Execution Environment Lifecycle

Lambda reuses execution environments for subsequent invocations. Code at module level runs once during the INIT phase; handler runs per invocation. Use this to cache DB connections, SDK clients, etc.

// INIT phase — runs once per cold start
// Initialize expensive resources OUTSIDE the handler
import { DynamoDBClient } from '@aws-sdk/client-dynamodb';
import { DynamoDBDocumentClient } from '@aws-sdk/lib-dynamodb';

// DB client created once, reused across warm invocations
const ddbClient = new DynamoDBClient({});
const db = DynamoDBDocumentClient.from(ddbClient);

// INVOKE phase — runs every time
export const handler = async (event) => {
  // db is already initialized — no cold start penalty here
  const result = await db.get({ TableName: 'users', Key: { id: event.userId } });
  return result.Item;
};

Configuration Limits

Setting              | Default  | Max
---------------------|----------|------------------
Memory               | 128 MB   | 10,240 MB (10 GB)
Timeout              | 3 sec    | 900 sec (15 min)
/tmp storage         | 512 MB   | 10,240 MB
Env variables        | —        | 4 KB total
Payload (sync)       | —        | 6 MB request/response
Payload (async)      | —        | 256 KB
Container image size | —        | 10 GB (uncompressed)
Deployment pkg size  | —        | 50 MB zipped, 250 MB unzipped

Memory & CPU Relationship

Lambda does not let you set CPU directly.

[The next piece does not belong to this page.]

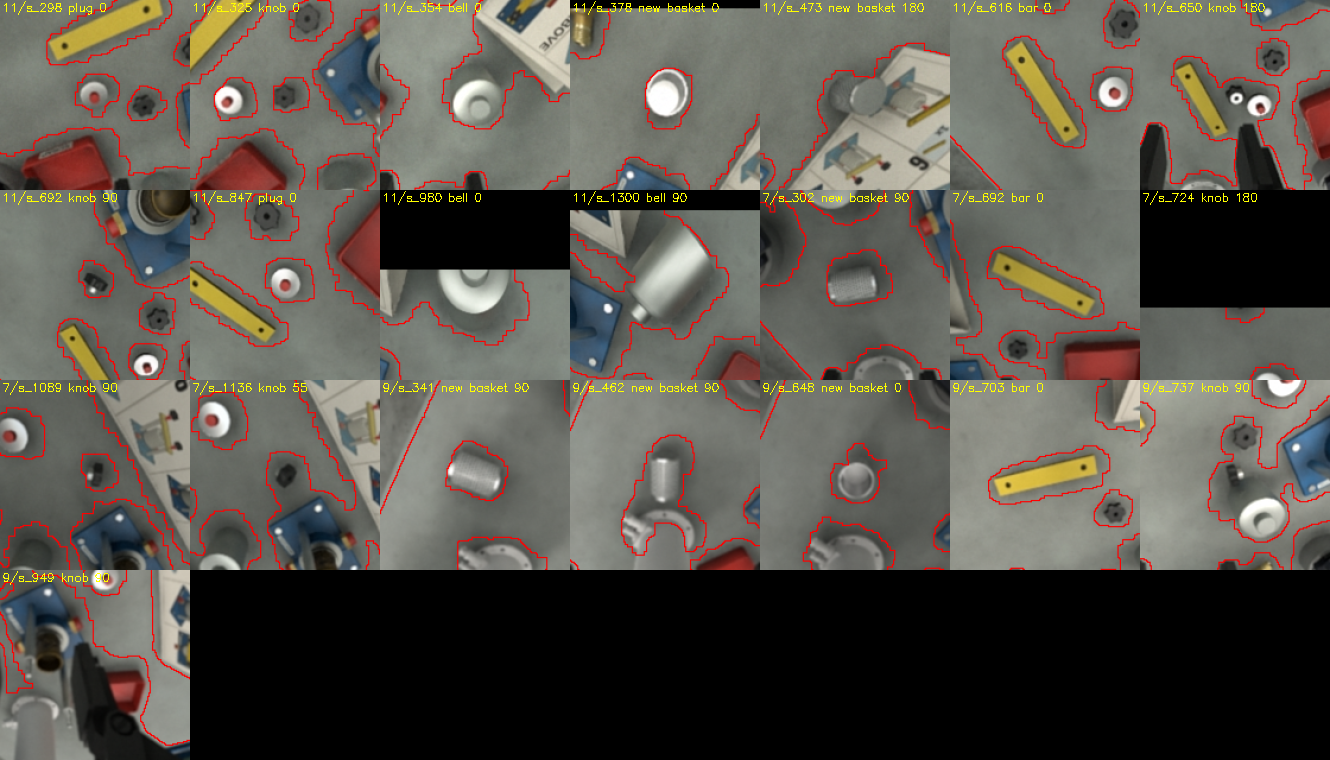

More memory = more vCPU proportionally. At 1769 MB you get 1 full vCPU; 3538 MB gives 2 vCPUs. For CPU-bound tasks, increasing memory reduces duration, often making the total cost neutral or cheaper.

# Create function
aws lambda create-function \
  --function-name my-api-handler \
  --runtime nodejs20.x \
  --handler index.handler \
  --role arn:aws:iam::123456789012:role/lambda-exec-role \
  --zip-file fileb://function.zip \
  --memory-size 512 \
  --timeout 30 \
  --environment Variables='{DB_URL=postgresql://...,LOG_LEVEL=info}'

# Update config
aws lambda update-function-configuration \
  --function-name my-api-handler \
  --memory-size 1024 \
  --timeout 60

Lambda Layers

Layers are ZIP archives with libraries, custom runtimes, or configuration. Each function can use up to 5 layers. Shared across functions, versioned, useful for large dependencies (e.g., numpy/pandas for Python).

# Create layer
zip -r layer.zip nodejs/   # Must follow structure: nodejs/node_modules/...
aws lambda publish-layer-version \
  --layer-name my-shared-deps \
  --zip-file fileb://layer.zip \
  --compatible-runtimes nodejs20.x

# Attach layer to function
aws lambda update-function-configuration \
  --function-name my-api-handler \
  --layers arn:aws:lambda:eu-west-1:123:layer:my-shared-deps:3

Environment Variables & Secrets

# Env vars encrypted at rest with KMS (Lambda service key by default)
# For sensitive values: use Secrets Manager or SSM Parameter Store at runtime
aws lambda update-function-configuration \
  --function-name my-api-handler \
  --environment Variables='{
    "NODE_ENV": "production",
    "LOG_LEVEL": "warn"
  }'

// Fetch secret at cold start (cache for warm invocations)
import { SecretsManagerClient, GetSecretValueCommand } from '@aws-sdk/client-secrets-manager';

const sm = new SecretsManagerClient({});
let dbPassword; // cached across warm invocations

async function getDbPassword() {
  if (dbPassword) return dbPassword;
  const res = await sm.send(new GetSecretValueCommand({ SecretId: 'prod/db/password' }));
  dbPassword = JSON.parse(res.SecretString).password;
  return dbPassword;
}

Lambda: Event Sources & Integrations

Lambda can be triggered synchronously (caller waits for response), asynchronously (fire and forget), or via polling (Lambda polls the source).

Invocation Types

• Synchronous: API Gateway, ALB, Function URL, Cognito, Alexa — caller waits, errors returned to caller

• Asynchronous: S3, SNS, EventBridge, SES, CloudFormation — event queued, Lambda retries on error (2 times)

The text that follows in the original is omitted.